Tensions and Growing Pains in the Kernel Community
The introduction of Rust has not been without friction. Some longtime kernel maintainers have expressed concern about the added complexity of supporting two languages, the learning curve associated with Rust’s ownership and borrowing model, and the potential for a cultural divide between C and Rust developers. In 2024, several high-profile mailing list discussions revealed tensions around the pace of Rust integration, with some subsystem maintainers pushing back against Rust patches in their domains. Torvalds himself has taken a measured approach, generally supporting Rust’s inclusion while acknowledging that the transition will take years and must respect the existing development culture.

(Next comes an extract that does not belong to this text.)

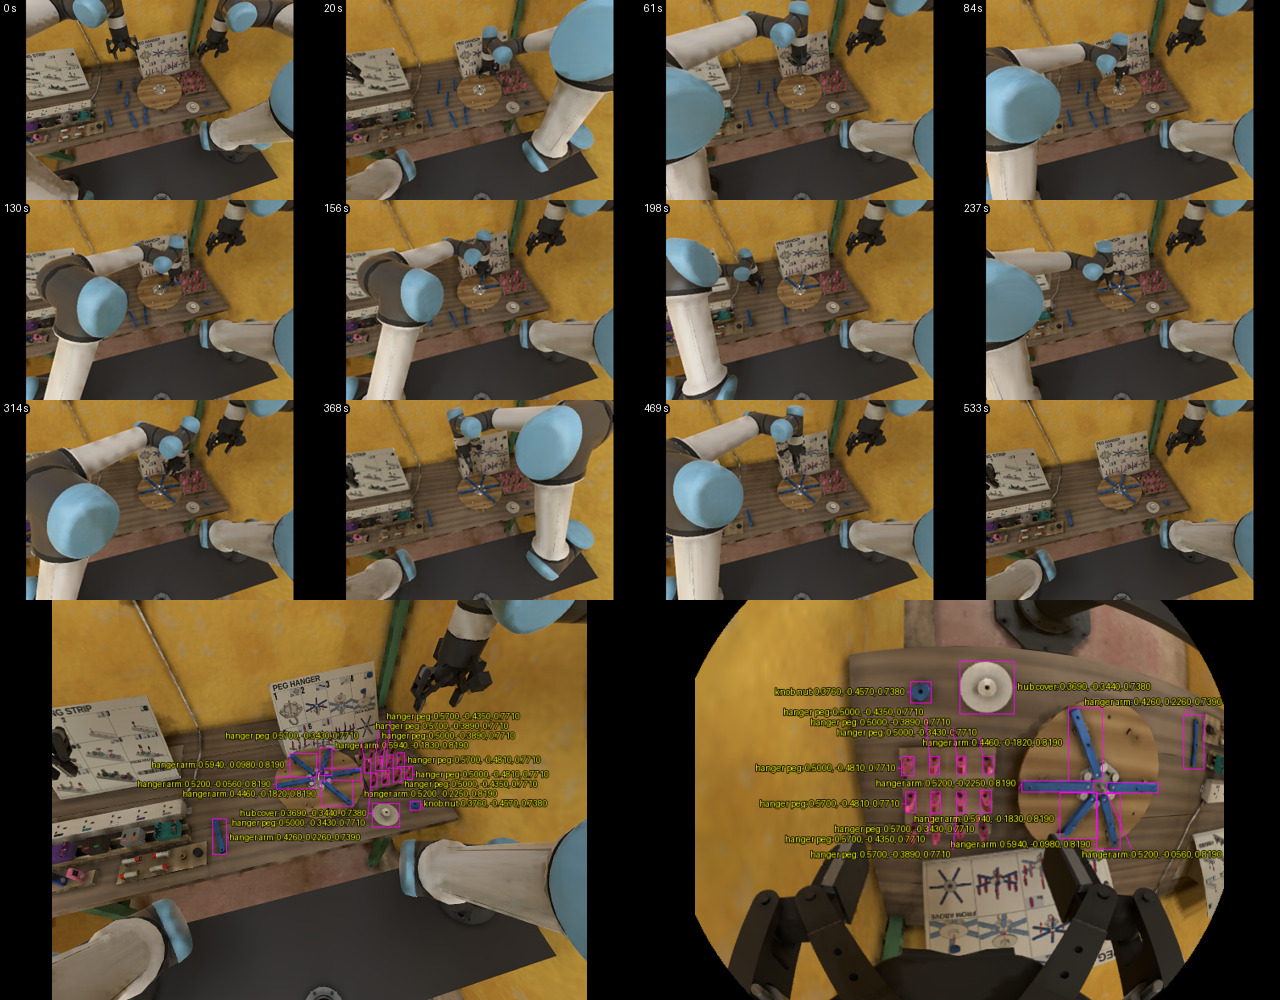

The governance challenge is real. The Linux kernel’s development model relies on a distributed hierarchy of maintainers, each responsible for specific subsystems. Introducing Rust means that maintainers must either learn the language themselves or accept contributions they cannot fully review — a proposition that runs counter to the kernel’s rigorous code review culture. The Rust-for-Linux team has worked to mitigate this by providing extensive documentation, mentorship, and by focusing initial efforts on new drivers and modules rather than rewriting existing C code.
What Linux 7.0 Could Look Like
If current development cadences hold, Linux 7.0 could arrive in late 2025 or early 2026. By that point, the kernel is expected to contain significantly more Rust code than it does today, potentially including production-ready drivers for hardware used in data centers and mobile devices. The Apple M-series GPU driver, written in Rust by Asahi Linux developer Asahi Lina, has become one of the most prominent examples of Rust’s viability for complex, performance-sensitive kernel work. Its continued maturation could serve as a powerful proof point by the time 7.0 ships.
Beyond Rust, the 7.0 kernel will likely incorporate advances in scheduler design — including continued refinement of the EEVDF (Earliest Eligible Virtual Deadline First) scheduler that replaced the longstanding CFS in Linux 6.6 — as well as improvements to io_uring, the high-performance asynchronous I/O framework that has become critical for modern database and networking workloads. Support for emerging hardware architectures, including RISC-V, is also expected to deepen, further broadening the kernel’s reach across the computing spectrum.
The Symbolic Weight of a Version Number
For industry insiders, the move to Linux 7.0 is less about the number itself and more about what the kernel contains when it arrives. The version bump will be, as Torvalds has always insisted, a housekeeping decision. But the kernel that carries that number will be materially different from the one that launched the 6.x series. It will be a kernel in which Rust is no longer experimental but operational, in which memory safety is an engineering priority endorsed by governments and corporations alike, and in which the community has navigated — however imperfectly — one of the most significant technical transitions in its history.
The Linux kernel has always evolved incrementally, absorbing new technologies and adapting to new demands without the dramatic ruptures that characterize some commercial software projects. Linux 7.0 will be no exception in form. But in substance, it may represent the moment when the kernel’s future as a multilingual, memory-safe operating system foundation becomes irreversible. For the companies, developers, and institutions that depend on Linux — which is to say, virtually all of them — that is a development worth watching closely.